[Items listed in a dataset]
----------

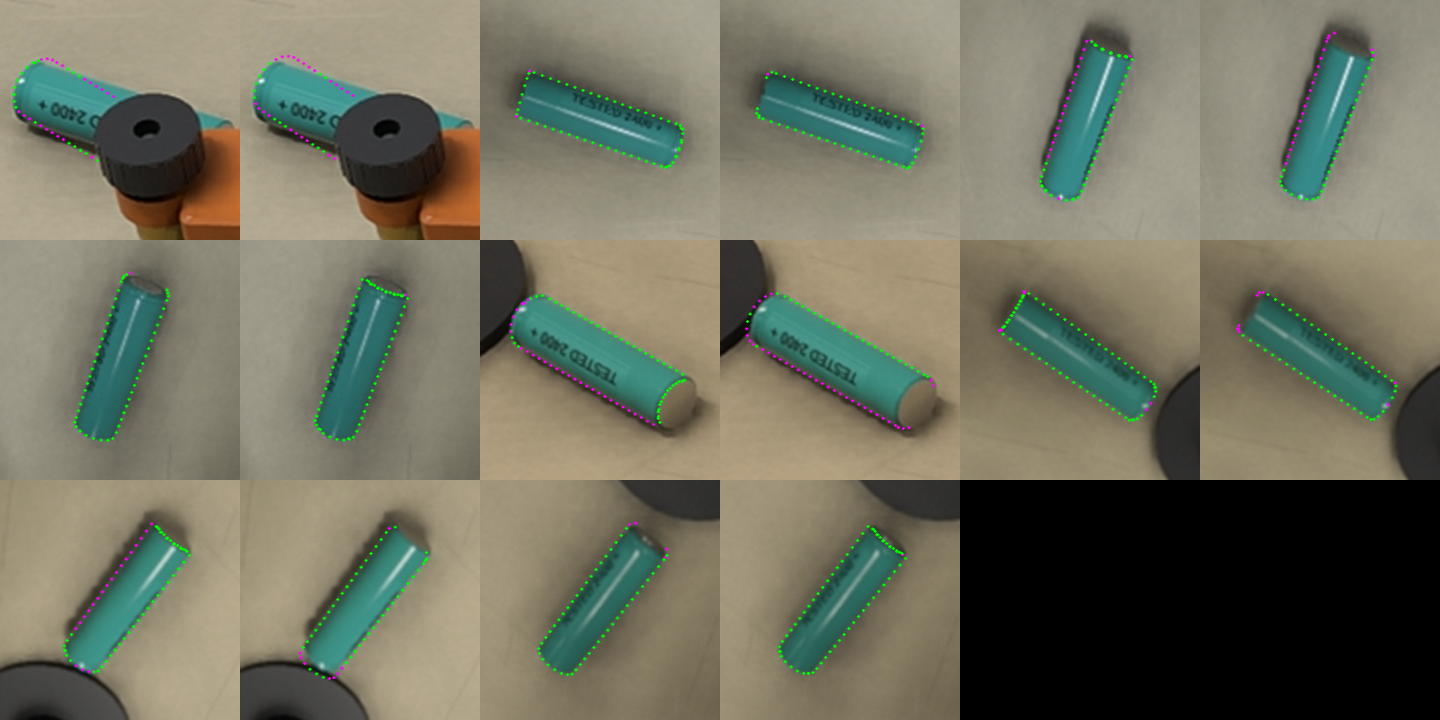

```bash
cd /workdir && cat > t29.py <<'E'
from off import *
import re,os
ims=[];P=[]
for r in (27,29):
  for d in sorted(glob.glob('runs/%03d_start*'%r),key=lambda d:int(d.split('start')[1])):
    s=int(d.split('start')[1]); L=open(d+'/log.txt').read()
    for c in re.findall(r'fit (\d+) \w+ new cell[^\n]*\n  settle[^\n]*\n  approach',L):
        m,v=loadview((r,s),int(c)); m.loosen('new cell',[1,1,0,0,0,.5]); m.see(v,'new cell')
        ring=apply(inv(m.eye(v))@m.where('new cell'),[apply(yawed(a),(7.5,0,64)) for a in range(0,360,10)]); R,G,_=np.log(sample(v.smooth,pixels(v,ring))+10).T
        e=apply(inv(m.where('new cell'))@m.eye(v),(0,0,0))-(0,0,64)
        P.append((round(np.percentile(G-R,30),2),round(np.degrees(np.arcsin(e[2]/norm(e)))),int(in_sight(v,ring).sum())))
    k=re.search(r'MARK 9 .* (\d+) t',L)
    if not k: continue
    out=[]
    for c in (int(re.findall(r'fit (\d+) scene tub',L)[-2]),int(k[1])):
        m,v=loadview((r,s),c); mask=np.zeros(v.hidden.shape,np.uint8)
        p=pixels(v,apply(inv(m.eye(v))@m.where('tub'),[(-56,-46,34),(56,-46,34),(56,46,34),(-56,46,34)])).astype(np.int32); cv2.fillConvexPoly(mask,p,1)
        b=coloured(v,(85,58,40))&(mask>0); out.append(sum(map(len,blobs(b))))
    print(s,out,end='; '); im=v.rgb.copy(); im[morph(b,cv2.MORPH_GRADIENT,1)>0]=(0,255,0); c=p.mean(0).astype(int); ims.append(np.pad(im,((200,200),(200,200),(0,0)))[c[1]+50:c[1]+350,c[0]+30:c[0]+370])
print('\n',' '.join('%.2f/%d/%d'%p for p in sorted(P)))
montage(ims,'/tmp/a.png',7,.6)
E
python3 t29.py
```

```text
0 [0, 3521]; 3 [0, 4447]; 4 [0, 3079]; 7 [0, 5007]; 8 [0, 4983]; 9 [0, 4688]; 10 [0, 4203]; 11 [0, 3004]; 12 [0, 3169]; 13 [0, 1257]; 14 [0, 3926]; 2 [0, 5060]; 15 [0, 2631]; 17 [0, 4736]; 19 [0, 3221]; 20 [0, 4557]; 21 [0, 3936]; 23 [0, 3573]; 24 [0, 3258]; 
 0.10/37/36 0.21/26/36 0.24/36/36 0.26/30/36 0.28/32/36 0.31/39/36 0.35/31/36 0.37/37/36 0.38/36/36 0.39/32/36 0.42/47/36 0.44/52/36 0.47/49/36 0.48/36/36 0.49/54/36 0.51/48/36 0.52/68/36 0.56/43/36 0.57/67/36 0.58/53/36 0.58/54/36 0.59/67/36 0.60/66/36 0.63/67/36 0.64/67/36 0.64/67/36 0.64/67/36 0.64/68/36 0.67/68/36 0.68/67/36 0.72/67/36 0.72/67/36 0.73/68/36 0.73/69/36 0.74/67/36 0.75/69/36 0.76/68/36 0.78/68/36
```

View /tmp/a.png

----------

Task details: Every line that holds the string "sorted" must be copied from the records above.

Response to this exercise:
  for d in sorted(glob.glob('runs/%03d_start*'%r),key=lambda d:int(d.split('start')[1])):
print('\n',' '.join('%.2f/%d/%d'%p for p in sorted(P)))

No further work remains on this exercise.